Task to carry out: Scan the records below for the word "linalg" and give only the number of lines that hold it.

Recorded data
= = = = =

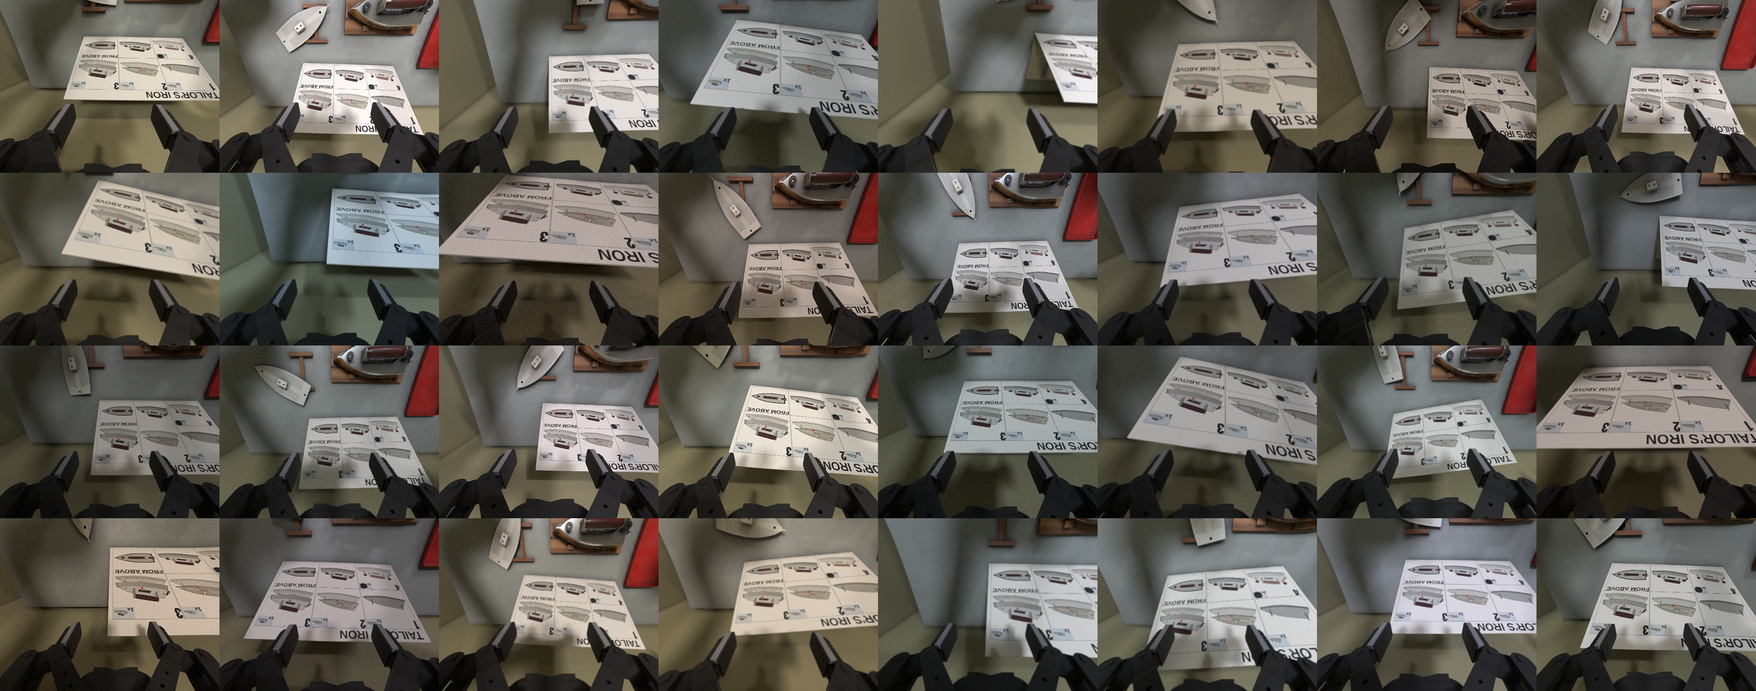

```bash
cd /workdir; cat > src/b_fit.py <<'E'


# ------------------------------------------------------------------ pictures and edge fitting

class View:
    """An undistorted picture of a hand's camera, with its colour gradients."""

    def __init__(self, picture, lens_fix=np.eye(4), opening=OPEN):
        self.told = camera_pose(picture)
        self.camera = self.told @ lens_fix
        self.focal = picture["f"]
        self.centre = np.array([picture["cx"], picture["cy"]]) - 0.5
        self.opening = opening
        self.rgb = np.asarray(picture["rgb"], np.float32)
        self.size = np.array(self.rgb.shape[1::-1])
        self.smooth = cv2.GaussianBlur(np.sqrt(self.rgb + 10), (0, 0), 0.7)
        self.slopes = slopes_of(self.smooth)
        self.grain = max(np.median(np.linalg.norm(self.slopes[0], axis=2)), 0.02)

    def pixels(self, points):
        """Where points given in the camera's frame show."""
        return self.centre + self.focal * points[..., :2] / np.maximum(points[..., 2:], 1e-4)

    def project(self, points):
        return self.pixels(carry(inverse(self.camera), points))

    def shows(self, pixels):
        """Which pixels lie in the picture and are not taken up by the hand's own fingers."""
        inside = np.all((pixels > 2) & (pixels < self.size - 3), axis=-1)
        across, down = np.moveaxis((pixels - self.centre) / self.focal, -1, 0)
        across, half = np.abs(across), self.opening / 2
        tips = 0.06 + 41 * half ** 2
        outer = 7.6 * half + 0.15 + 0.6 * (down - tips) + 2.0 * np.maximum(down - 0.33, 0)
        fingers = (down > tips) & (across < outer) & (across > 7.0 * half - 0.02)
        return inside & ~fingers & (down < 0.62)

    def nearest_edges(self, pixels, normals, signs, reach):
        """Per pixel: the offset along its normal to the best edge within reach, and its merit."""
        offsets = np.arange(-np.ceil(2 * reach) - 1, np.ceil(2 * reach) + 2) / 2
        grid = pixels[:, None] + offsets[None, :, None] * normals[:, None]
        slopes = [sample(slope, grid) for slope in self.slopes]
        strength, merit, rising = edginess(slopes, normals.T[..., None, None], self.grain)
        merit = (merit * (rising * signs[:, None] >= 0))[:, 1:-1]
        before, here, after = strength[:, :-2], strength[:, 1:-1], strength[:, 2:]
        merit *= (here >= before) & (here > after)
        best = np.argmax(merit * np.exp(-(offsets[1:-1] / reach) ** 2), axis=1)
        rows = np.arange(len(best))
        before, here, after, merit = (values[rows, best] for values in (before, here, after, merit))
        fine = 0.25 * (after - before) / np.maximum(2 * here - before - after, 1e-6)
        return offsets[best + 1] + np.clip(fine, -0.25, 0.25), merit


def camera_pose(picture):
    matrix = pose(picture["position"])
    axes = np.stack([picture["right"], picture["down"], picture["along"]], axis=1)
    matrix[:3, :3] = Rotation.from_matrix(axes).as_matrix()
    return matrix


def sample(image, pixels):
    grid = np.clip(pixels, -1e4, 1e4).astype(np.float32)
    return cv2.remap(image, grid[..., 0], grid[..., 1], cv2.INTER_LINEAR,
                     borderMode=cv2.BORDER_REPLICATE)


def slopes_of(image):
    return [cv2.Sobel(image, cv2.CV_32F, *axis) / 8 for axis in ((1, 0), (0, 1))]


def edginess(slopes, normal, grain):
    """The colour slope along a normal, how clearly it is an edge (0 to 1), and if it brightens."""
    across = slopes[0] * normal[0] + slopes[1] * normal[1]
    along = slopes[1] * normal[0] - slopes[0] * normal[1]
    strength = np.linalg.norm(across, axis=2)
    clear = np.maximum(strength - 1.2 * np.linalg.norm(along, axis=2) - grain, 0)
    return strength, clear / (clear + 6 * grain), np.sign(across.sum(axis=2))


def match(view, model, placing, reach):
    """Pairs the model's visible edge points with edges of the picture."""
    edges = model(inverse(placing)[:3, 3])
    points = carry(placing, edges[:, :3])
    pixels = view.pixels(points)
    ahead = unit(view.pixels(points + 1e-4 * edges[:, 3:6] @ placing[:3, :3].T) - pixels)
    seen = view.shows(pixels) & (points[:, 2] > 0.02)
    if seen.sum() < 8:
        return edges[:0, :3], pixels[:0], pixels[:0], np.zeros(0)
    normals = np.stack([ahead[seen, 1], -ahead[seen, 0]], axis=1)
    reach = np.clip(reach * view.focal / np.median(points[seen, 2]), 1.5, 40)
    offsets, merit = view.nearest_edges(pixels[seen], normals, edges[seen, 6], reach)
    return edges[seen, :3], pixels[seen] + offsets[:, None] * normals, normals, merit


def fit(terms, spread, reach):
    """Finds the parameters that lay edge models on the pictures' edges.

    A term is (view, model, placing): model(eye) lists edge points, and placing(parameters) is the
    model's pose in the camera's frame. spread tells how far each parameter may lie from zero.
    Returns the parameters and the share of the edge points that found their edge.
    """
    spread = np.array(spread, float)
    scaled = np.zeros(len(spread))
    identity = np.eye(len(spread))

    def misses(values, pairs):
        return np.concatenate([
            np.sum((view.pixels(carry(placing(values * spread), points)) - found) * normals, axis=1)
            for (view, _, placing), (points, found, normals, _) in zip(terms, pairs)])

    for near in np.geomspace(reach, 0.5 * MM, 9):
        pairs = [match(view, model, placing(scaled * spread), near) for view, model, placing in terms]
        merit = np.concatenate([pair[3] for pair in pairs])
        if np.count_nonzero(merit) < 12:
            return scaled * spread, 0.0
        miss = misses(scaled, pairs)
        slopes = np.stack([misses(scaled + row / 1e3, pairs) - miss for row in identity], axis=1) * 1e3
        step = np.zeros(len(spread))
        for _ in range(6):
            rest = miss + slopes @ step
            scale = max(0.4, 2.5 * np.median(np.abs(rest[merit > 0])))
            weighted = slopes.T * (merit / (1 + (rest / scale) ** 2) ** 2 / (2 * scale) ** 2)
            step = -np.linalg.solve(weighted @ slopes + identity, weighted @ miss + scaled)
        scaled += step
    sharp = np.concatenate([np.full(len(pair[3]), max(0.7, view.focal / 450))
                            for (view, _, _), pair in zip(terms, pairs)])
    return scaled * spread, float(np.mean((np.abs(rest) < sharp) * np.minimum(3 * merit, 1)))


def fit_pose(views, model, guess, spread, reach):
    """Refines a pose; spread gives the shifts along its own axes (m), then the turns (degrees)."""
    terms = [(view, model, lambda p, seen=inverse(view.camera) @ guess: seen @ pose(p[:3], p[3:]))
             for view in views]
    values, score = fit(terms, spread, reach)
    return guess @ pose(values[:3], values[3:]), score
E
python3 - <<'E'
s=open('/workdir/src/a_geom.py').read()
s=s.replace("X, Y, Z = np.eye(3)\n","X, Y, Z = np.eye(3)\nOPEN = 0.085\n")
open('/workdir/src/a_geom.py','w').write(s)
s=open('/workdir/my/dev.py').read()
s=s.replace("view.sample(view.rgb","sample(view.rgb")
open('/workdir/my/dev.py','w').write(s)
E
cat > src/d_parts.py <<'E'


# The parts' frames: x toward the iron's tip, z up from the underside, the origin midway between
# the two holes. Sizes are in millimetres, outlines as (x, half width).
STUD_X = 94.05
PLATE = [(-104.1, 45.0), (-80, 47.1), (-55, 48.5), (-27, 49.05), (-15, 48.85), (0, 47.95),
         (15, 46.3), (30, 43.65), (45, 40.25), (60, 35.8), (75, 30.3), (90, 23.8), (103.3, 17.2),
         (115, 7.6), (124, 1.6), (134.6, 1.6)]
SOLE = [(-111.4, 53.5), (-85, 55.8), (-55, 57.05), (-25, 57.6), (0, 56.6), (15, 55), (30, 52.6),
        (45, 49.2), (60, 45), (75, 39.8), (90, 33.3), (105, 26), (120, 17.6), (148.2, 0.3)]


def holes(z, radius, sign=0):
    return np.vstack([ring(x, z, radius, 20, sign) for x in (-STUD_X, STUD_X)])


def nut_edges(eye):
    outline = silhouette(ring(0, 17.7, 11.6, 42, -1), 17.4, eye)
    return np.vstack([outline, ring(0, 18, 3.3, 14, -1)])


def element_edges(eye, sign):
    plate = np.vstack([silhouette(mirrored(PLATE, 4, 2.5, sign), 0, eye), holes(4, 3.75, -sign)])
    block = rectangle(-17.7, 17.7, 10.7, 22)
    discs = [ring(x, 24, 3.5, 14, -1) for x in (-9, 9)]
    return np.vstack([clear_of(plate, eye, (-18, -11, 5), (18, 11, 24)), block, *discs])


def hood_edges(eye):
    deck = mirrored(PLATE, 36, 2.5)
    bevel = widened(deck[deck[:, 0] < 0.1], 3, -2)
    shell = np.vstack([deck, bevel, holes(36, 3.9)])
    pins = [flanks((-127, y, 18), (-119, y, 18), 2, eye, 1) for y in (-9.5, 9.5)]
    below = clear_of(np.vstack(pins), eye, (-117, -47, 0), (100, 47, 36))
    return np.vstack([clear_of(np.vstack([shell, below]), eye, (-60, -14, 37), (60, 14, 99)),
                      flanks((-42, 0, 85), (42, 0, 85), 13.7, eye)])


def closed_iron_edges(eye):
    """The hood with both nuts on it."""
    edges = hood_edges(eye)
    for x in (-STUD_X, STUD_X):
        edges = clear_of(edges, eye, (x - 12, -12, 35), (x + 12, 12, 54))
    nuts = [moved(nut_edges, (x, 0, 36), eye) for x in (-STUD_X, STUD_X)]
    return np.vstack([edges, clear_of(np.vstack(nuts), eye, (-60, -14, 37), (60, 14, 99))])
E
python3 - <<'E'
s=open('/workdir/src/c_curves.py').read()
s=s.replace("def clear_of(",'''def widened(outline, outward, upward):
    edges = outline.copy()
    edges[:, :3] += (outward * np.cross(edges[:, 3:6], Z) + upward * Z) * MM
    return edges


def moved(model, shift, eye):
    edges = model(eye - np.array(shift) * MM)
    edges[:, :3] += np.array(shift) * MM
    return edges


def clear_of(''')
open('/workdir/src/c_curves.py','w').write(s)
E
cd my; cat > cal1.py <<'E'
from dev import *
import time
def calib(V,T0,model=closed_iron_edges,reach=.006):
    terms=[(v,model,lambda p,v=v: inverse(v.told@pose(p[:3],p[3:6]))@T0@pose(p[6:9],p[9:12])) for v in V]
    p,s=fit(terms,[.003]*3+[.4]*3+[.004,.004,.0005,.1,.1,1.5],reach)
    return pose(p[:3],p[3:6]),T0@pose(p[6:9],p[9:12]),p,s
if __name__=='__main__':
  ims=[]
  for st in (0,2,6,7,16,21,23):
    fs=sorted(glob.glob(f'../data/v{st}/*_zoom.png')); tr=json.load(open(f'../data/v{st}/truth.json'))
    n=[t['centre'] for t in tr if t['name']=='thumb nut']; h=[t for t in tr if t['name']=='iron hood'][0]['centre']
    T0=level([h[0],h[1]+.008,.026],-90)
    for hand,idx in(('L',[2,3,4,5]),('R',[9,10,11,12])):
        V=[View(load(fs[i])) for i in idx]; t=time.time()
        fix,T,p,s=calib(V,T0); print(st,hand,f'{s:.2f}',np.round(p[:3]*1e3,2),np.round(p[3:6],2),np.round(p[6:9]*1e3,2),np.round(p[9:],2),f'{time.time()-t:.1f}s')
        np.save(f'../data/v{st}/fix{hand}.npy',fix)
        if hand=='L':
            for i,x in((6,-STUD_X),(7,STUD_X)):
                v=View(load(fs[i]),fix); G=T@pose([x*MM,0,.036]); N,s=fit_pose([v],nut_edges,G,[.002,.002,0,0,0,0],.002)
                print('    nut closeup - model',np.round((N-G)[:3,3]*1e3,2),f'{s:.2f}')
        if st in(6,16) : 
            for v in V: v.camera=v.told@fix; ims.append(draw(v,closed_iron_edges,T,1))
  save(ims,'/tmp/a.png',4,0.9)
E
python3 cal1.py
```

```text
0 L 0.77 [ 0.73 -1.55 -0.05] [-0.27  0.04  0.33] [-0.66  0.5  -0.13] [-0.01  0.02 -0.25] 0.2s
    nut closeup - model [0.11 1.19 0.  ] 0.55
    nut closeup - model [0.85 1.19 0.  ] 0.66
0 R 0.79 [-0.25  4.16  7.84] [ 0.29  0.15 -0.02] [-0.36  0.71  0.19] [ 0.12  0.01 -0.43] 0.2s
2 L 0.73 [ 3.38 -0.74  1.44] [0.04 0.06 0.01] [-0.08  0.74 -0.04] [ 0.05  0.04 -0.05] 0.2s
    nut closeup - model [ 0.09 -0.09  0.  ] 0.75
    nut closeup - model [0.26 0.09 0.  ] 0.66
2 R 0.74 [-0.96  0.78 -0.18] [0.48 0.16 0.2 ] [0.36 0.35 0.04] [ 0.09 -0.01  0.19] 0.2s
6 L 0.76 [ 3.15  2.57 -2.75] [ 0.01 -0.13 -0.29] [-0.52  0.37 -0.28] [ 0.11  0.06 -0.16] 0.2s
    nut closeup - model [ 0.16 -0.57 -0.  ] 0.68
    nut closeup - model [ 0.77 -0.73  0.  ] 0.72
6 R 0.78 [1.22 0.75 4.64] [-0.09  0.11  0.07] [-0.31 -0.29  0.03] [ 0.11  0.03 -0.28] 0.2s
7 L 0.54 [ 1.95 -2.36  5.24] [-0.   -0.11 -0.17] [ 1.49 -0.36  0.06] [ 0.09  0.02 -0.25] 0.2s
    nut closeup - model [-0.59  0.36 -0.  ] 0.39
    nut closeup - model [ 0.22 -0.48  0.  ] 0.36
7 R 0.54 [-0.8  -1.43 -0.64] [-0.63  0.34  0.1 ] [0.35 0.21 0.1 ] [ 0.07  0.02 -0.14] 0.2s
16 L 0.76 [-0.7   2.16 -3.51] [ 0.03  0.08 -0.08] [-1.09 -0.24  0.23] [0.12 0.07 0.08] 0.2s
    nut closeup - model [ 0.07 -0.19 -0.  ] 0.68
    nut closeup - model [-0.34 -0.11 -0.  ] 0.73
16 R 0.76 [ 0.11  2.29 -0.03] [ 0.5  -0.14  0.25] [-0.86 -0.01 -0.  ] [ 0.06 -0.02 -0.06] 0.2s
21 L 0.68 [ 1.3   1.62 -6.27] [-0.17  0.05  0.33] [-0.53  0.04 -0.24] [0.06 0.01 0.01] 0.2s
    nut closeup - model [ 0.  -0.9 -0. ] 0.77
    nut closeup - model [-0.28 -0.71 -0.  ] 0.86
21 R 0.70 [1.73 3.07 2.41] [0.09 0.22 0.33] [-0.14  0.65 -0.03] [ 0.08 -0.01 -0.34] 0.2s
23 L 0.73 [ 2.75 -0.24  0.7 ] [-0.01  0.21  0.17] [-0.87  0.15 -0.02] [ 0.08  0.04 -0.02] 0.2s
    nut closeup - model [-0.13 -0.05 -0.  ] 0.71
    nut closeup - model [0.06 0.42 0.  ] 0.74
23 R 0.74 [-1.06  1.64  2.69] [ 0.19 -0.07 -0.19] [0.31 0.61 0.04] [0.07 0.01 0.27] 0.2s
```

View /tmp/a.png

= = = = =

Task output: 4